I keep writing code like this:
    if @params["limit"]
      @limit = @params["limit"]
    else
      @limit = 50
    end

    if @params["chain"]
      chain = @params["chain"]
    else
      chain = 1
    end

Can someone please point me to a simpler, more succinct "ruby" way of doing
this?

Thanks,
Chris

@limit = @params["limit"] || 50

···

On Dec 3, 2004, at 12:51 PM, Williams, Chris wrote:

Hi all,
  I'm developing a rails web app here at work and I keep running into
a common thing in terms of setting instance variables with the property of a
form's parameter value. Basically I want the variable to take the
parameter's value if it exists, and to otherwise use a reasonable default.

I keep writing code like this:
    if @params["limit"]
      @limit = @params["limit"]
    else
      @limit = 50
    end

    if @params["chain"]
      chain = @params["chain"]
    else
      chain = 1
    end

Can someone please point me to a simpler, more succinct "ruby" way of doing
this?

Thanks,
Chris

Francis Hwang

Williams, Chris wrote:

Hi all,
  I'm developing a rails web app here at work and I keep running into
a common thing in terms of setting instance variables with the property of a
form's parameter value. Basically I want the variable to take the
parameter's value if it exists, and to otherwise use a reasonable default.

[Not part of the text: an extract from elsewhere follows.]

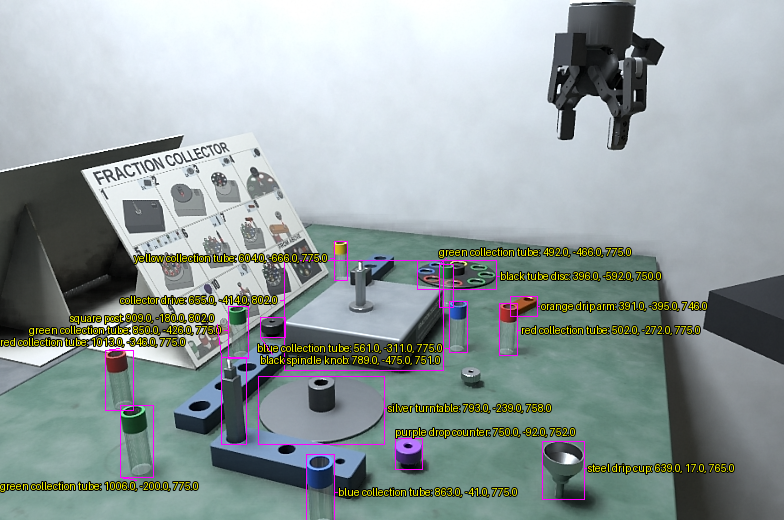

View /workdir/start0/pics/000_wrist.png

I keep writing code like this:
    if @params["limit"]
      @limit = @params["limit"]
    else
      @limit = 50
    end

    if @params["chain"]
      chain = @params["chain"]
    else
      chain = 1
    end

Can someone please point me to a simpler, more succinct "ruby" way of doing
this?

The || operator works beautifully in this kind of situation:

   @limit = @params["limit"] || 50
   chain = @params["chain"] || 1

Thanks,
Chris

- Jamis

···

--
Jamis Buck
jgb3@email.byu.edu
http://www.jamisbuck.org/jamis

Williams, Chris wrote:

I keep writing code like this:
    if @params["limit"]
      @limit = @params["limit"]
    else
      @limit = 50
    end

    if @params["chain"]
      chain = @params["chain"]
    else
      chain = 1
    end

I'd do something like this

defaults = {
   "limit" => 50,
   "chain" => 1
   # more defaults
}
@values = defaults.merge(@params)

And then do @values["limit"] instead of @limit. This however only makes sense when there is a logical connection between those values. I'd prefer it in that case because it is way less duplication.